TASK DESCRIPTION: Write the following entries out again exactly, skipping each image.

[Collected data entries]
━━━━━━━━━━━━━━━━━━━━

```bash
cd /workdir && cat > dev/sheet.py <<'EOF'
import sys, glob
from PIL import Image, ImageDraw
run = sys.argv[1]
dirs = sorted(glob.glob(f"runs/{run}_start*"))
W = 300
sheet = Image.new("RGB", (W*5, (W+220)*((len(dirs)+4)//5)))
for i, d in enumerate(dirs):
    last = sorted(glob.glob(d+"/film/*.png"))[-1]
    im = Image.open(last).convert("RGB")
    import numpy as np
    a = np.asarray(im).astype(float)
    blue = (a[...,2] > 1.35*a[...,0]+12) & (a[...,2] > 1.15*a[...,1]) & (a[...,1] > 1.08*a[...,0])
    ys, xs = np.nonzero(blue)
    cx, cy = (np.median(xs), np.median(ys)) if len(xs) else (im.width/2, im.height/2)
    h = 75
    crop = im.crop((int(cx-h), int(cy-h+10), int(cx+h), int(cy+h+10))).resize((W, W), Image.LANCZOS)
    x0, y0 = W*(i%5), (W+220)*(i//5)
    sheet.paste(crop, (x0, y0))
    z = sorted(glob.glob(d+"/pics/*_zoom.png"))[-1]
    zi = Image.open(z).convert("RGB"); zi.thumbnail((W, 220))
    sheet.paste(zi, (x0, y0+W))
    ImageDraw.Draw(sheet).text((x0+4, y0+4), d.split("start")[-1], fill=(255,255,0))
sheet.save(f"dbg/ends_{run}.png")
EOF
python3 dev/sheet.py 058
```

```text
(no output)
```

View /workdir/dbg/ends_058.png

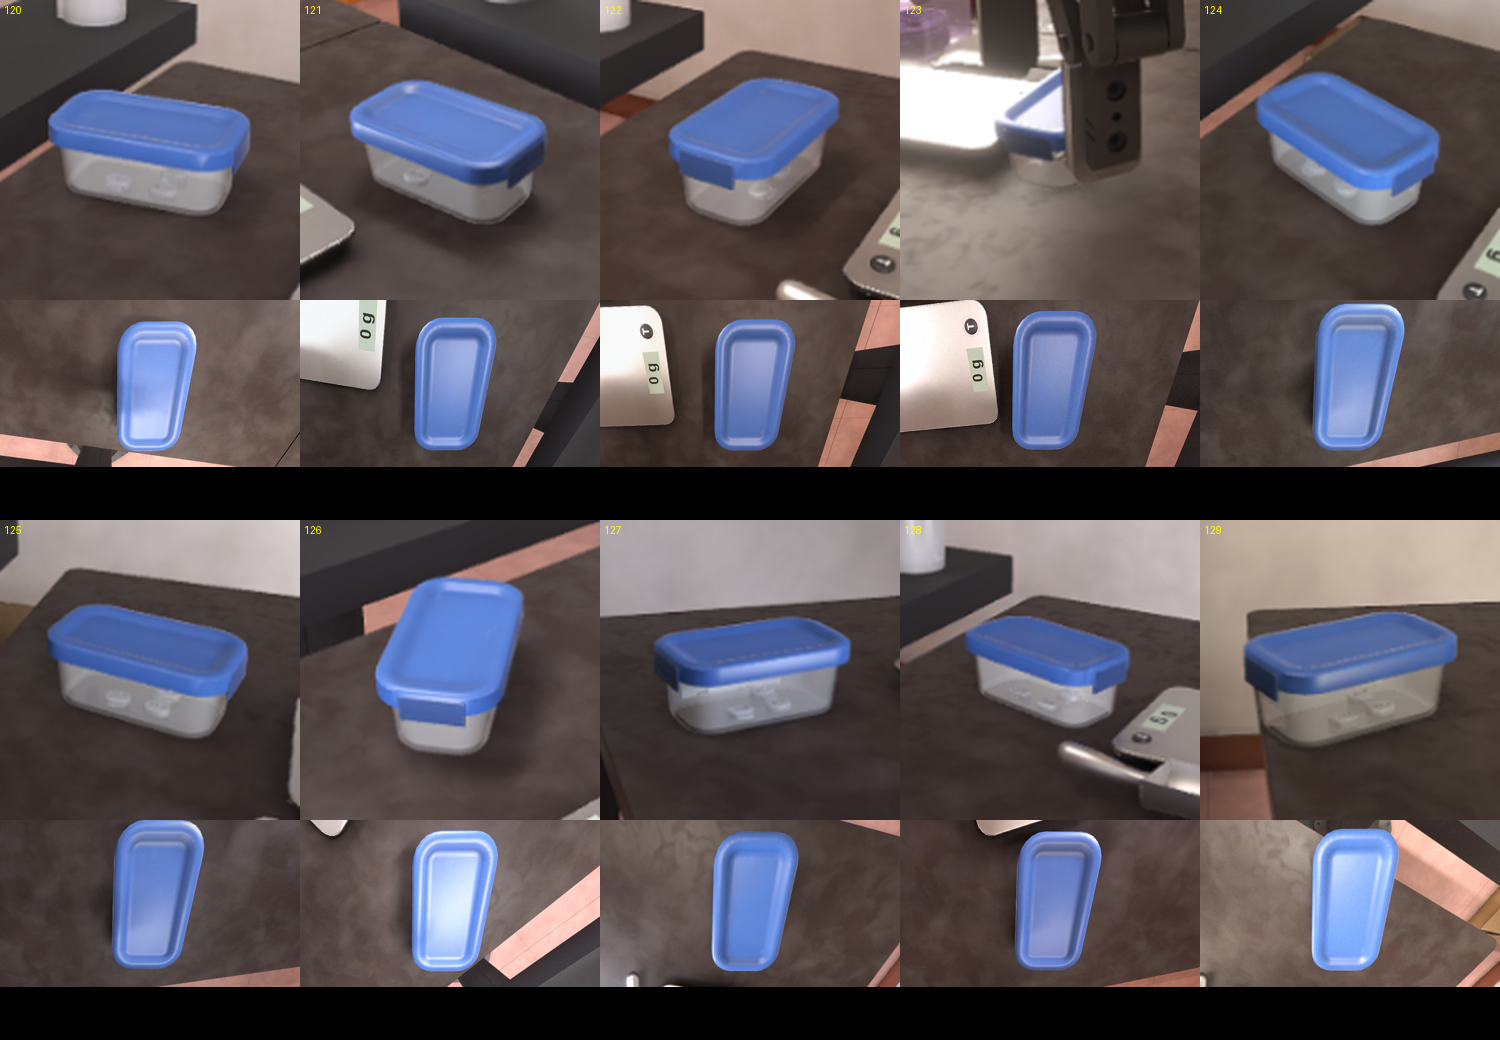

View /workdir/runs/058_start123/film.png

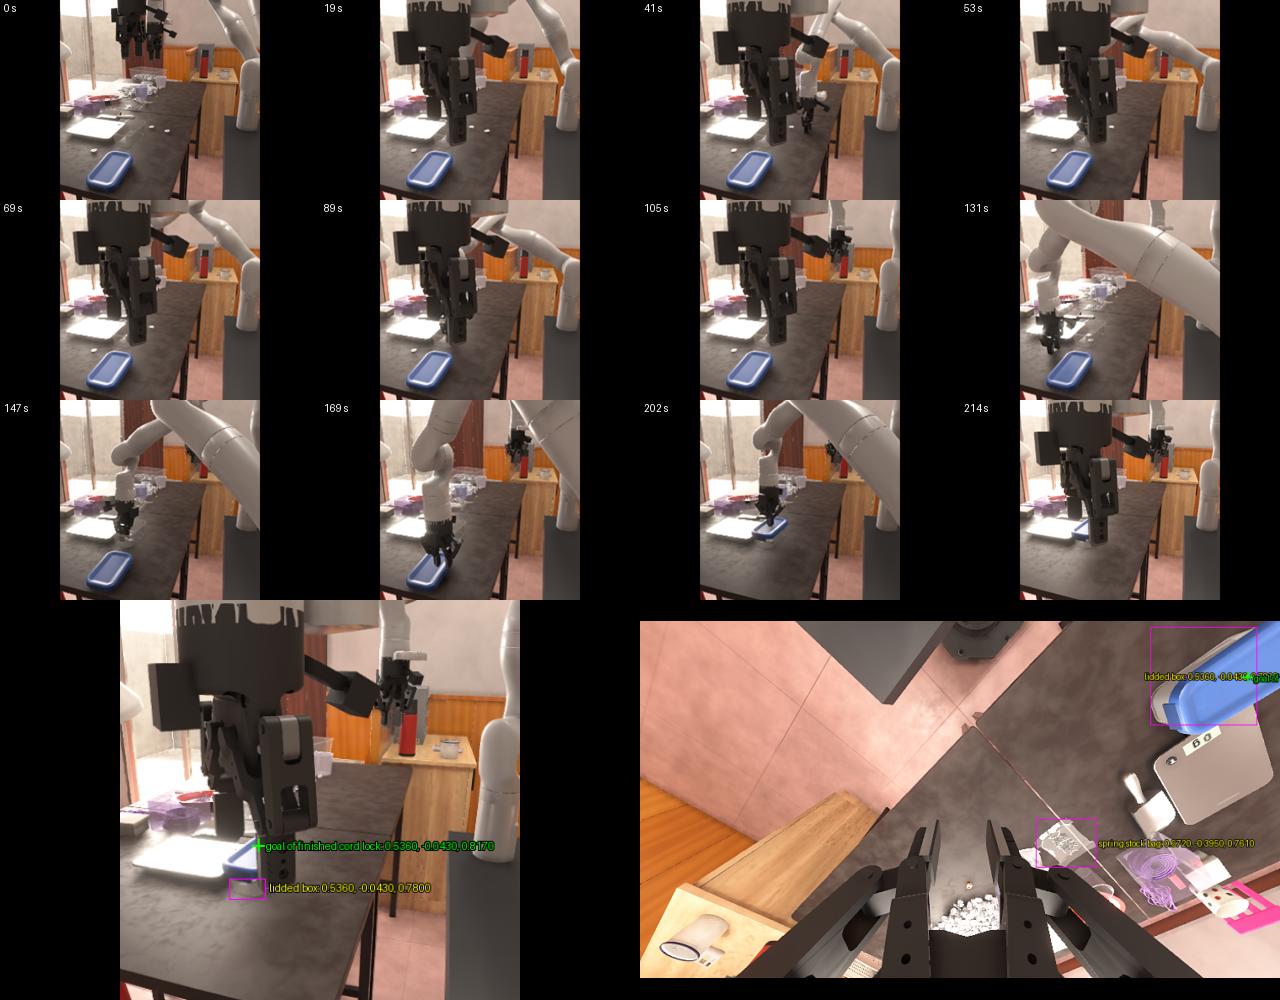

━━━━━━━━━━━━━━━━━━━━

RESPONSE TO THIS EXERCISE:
```bash
cd /workdir && cat > dev/sheet.py <<'EOF'
import sys, glob
from PIL import Image, ImageDraw
run = sys.argv[1]
dirs = sorted(glob.glob(f"runs/{run}_start*"))
W = 300
sheet = Image.new("RGB", (W*5, (W+220)*((len(dirs)+4)//5)))
for i, d in enumerate(dirs):
    last = sorted(glob.glob(d+"/film/*.png"))[-1]
    im = Image.open(last).convert("RGB")
    import numpy as np
    a = np.asarray(im).astype(float)
    blue = (a[...,2] > 1.35*a[...,0]+12) & (a[...,2] > 1.15*a[...,1]) & (a[...,1] > 1.08*a[...,0])
    ys, xs = np.nonzero(blue)
    cx, cy = (np.median(xs), np.median(ys)) if len(xs) else (im.width/2, im.height/2)
    h = 75
    crop = im.crop((int(cx-h), int(cy-h+10), int(cx+h), int(cy+h+10))).resize((W, W), Image.LANCZOS)
    x0, y0 = W*(i%5), (W+220)*(i//5)
    sheet.paste(crop, (x0, y0))
    z = sorted(glob.glob(d+"/pics/*_zoom.png"))[-1]
    zi = Image.open(z).convert("RGB"); zi.thumbnail((W, 220))
    sheet.paste(zi, (x0, y0+W))
    ImageDraw.Draw(sheet).text((x0+4, y0+4), d.split("start")[-1], fill=(255,255,0))
sheet.save(f"dbg/ends_{run}.png")
EOF
python3 dev/sheet.py 058
```

```text
(no output)
```

View /workdir/dbg/ends_058.png


View /workdir/runs/058_start123/film.png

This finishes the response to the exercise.